YOU'RE MY ONE TRUE FRIEND —




— ELINE & ANDIE
La missive était brève mais on ne peut plus claire. Eline a besoin de toi. Assise à la table de la cuisine, Andromeda contemplait sans réellement les voir les quelques volutes de fumée s’échappant de sa tasse de thé brûlant. Il était encore tôt en ce samedi de printemps, si bien que la petite chaumière était plongée dans un silence assourdissant qui, de toute évidence, ne serait que de courte durée. Déjà, des bruits de pas se faisaient entendre à l’étage supérieur. Quelques minutes plus tard, une adolescente aux cheveux écarlates et aux grands yeux ensommeillés fit son entrée dans la cuisine. « Salut toi ! » s’exclama Andy à l’attention de sa fille unique, comme elle se levait pour s’embrasser. Nymphadora grommela quelque chose avant de se laisser tomber sur la chaise la plus proche – celle que sa mère venait d’abandonner, en l’occurrence. « Des œufs brouillés et du bacon, ça ira ? ». La gamine esquissa une petite moue indifférente que sa mère décida de prendre pour un oui. Comme son père, Dora n’était pas du matin. Cela faisait bien longtemps qu’Andromeda ne tentait plus de leur arracher le moindre mot avant que le soleil ne soit haut dans le ciel. En moins de temps qu’il ne faut pour le dire, les œufs et le bacon s’envolèrent de la poêle pour venir atterrir dans une assiette qui lévita d’elle-même jusqu’à la table. Satisfaite, Andy abandonna sa baguette magique pour s’installer face à Dora. L’instant d’après, elle tirait lentement sa tasse de thé vers elle avant de s’emparer de l’exemplaire de la Gazette du Sorcier reçu le matin même.

Elle avait beau tenter de se focaliser sur les nouvelles du jour, la jeune femme ne parvenait pas à se sortir ces cinq petits mots de la tête. De son côté, Nymphadora semblait émerger lentement de sa léthargie. Un rapide coup d’œil en direction du morceau de parchemin abandonné face à elle suffit à la réveiller totalement. « Tu devrais y aller, Maman. » s’exclama-t-elle d’un ton plein de sagesse qu’elle ne lui connaissait pas d’ordinaire. « C’est ton amie… » Dans un premier temps, Andromeda fit mine de ne pas l’entendre. Elle n’était pas rancunière – la plupart du temps. Pourtant, elle devait bien admettre que les dernières paroles qu’avaient prononcées Eline à son égard l’avaient profondément blessée. A moins que ce ne soit la pudeur et la culpabilité qui l’aient tenue éloignée si longtemps de sa meilleure amie ? Difficile à dire. Au terme d’un long soupir, Andy finit par daigner lever la tête. Mère et fille échangèrent alors un long regard lourd de sens. Andromeda savait qu’elles pensaient à la même chose à cet instant précis. Elijah avait à peine cinq ans lorsque son père et lui avaient trouvé la mort dans ces tragiques circonstances. Eline avait perdu les deux êtres qui comptaient le plus à ces yeux. Comment pouvait-elle espérer se relever sans le soutien de ses amis ? « Tu peux dire à Papa que je serai de retour pour déjeuner ? » finit-elle par souffler à mi-voix. Le sourire qui s’étira alors sur les lèvres de sa fille suffit à lui donner le courage dont elle avait besoin.

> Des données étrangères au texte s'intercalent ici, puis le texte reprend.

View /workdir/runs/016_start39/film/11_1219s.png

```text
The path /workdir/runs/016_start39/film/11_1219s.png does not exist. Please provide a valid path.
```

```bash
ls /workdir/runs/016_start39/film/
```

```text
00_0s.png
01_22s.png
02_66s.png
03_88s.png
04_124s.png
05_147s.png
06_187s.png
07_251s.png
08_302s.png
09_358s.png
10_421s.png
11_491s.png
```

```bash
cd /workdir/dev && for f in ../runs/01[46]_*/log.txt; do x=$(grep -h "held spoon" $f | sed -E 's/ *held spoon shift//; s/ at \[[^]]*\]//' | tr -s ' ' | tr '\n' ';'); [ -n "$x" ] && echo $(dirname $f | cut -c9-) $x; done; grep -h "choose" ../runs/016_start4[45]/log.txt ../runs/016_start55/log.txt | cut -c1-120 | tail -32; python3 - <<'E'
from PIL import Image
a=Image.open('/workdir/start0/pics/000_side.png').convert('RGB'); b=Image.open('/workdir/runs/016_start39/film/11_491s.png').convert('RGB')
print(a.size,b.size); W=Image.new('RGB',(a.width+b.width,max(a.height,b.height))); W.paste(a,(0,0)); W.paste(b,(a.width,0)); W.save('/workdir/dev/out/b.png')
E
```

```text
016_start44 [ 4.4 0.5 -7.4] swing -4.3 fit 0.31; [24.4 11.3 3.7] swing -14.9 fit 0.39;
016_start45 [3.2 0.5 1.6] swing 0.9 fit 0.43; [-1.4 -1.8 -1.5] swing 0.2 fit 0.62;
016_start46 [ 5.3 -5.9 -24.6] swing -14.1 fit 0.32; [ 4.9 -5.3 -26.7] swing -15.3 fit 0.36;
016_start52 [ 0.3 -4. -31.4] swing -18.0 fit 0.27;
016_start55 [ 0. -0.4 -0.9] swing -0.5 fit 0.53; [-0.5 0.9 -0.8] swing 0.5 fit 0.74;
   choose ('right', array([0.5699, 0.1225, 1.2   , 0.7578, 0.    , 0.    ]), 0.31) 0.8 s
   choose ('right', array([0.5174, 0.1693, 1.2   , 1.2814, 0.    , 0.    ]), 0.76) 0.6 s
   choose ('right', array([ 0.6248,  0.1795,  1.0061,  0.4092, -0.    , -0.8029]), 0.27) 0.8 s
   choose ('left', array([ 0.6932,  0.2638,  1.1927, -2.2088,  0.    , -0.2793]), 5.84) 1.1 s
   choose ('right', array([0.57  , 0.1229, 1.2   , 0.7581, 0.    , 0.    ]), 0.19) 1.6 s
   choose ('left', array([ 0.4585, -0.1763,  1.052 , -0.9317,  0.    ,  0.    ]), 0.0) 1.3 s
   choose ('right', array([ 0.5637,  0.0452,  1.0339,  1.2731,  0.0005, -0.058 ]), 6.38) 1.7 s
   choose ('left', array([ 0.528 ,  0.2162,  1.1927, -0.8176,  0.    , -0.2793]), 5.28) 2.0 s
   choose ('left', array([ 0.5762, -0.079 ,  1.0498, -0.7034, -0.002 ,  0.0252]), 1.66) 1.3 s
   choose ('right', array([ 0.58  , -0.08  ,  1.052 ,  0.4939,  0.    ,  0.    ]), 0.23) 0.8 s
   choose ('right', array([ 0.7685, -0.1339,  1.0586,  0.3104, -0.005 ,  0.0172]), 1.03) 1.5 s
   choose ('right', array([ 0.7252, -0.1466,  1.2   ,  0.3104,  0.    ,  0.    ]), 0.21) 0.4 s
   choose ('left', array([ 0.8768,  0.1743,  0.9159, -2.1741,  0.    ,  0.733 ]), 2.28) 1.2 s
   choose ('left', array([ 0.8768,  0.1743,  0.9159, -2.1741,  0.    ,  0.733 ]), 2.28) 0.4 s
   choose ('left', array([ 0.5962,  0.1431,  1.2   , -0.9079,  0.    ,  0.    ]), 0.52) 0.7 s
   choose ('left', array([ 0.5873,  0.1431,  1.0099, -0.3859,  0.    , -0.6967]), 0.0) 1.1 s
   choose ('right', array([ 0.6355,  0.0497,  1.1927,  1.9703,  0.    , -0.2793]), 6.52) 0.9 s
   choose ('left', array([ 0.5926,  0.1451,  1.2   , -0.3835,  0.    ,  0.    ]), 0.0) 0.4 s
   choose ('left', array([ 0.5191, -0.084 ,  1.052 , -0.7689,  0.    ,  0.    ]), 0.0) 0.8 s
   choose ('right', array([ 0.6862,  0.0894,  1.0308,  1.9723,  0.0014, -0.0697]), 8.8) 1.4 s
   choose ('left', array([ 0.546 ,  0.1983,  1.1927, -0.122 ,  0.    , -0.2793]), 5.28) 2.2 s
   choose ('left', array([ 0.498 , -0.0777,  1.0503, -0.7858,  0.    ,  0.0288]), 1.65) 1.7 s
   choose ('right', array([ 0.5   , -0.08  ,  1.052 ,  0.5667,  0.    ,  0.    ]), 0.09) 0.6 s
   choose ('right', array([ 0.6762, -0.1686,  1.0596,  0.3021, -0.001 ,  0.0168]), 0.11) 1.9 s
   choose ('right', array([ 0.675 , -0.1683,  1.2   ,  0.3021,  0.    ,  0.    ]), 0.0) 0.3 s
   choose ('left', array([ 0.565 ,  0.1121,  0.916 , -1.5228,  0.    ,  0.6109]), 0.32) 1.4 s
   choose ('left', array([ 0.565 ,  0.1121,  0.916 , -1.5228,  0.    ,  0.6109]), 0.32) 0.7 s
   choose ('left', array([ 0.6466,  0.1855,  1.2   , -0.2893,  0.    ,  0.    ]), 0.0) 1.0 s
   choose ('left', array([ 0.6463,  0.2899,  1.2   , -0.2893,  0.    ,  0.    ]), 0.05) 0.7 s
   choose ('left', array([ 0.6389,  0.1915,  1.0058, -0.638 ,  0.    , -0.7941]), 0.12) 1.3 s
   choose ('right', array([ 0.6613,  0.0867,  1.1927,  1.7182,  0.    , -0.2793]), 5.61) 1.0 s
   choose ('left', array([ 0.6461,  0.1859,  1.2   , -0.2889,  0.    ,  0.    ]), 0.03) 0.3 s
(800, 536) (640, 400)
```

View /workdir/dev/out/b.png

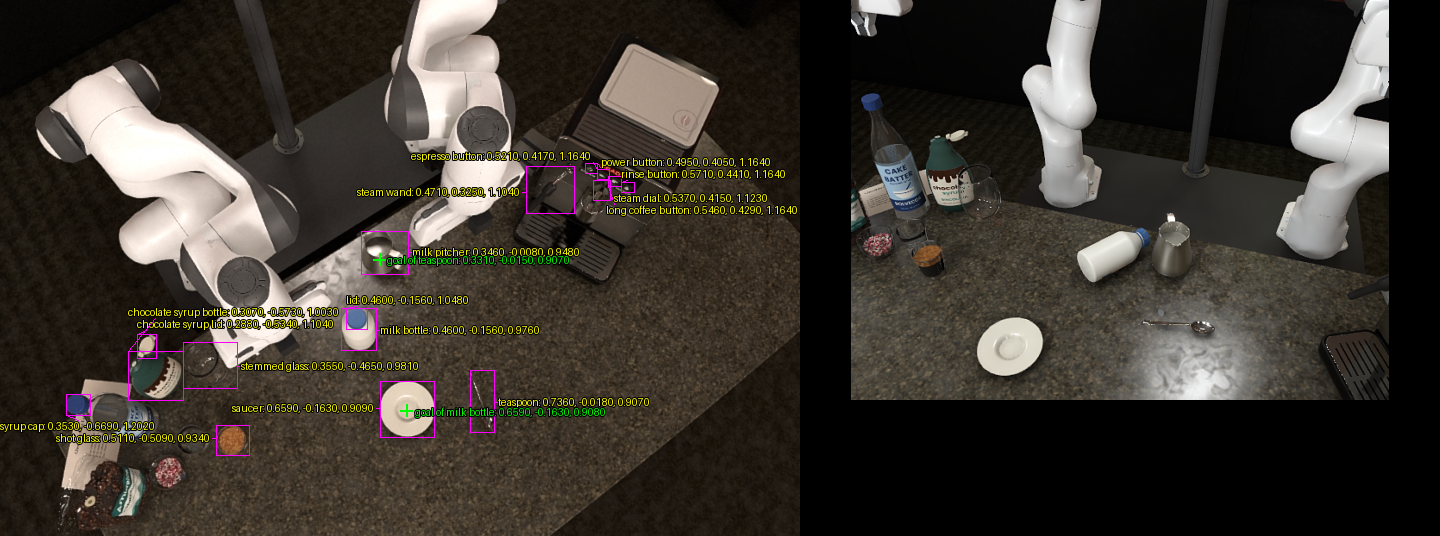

Une poignée de poudre de cheminette et quelques longues flammes violettes plus tard, Andromeda fit irruption dans le salon de son amie de toujours. Dans une longue quinte de toux, la jeune femme s’efforça d’épousseter ses vêtements pour les débarrasser de la fine pellicule de suie qui était venue s’y déposer. Ce n’est que lorsqu’elle rouvrit enfin les yeux qu’elle prit conscience du désordre sans nom qui régnait dans cette pièce. Sur la table, plusieurs dizaines de dossiers de couleur violette – qu’elle soupçonnait provenir du Ministère – semblaient s’entasser là depuis des décennies. Le canapé était recouvert d’une montagne de vêtements abandonnés là pêle-mêle. Quant au sol, il était jonché de divers morceaux de parchemin et autres cadavres de bouteille. A la vue de ce triste spectacle, Andromeda sentit son cœur tomber comme une pierre au fond de son estomac. La gorge nouée, elle s’avança le long du couloir pour mieux contempler les diverses photos animées qui recouvraient les murs. Toutes faisaient état une famille heureuse et unie. Sur certaines d’entre elles, Andy se reconnut, ainsi que Ted et Dora. Lorsque son regard clair se posa sur un cliché la représentant, quelques cinq ans plus tôt, berçant son filleul dans ses bras, elle sentit une larme – aussitôt chassée – se forger au coin de son œil. D’un petit mouvement de la tête, Andromeda tâcha de s’arracher à ses sombres pensées. Quelques petits coups de baguette magique plus tard, les vêtements se mirent à léviter dans la pièce pour se plier d’eux-mêmes tandis que les bouteilles vides disparaissaient dans de petits « pop » sonores.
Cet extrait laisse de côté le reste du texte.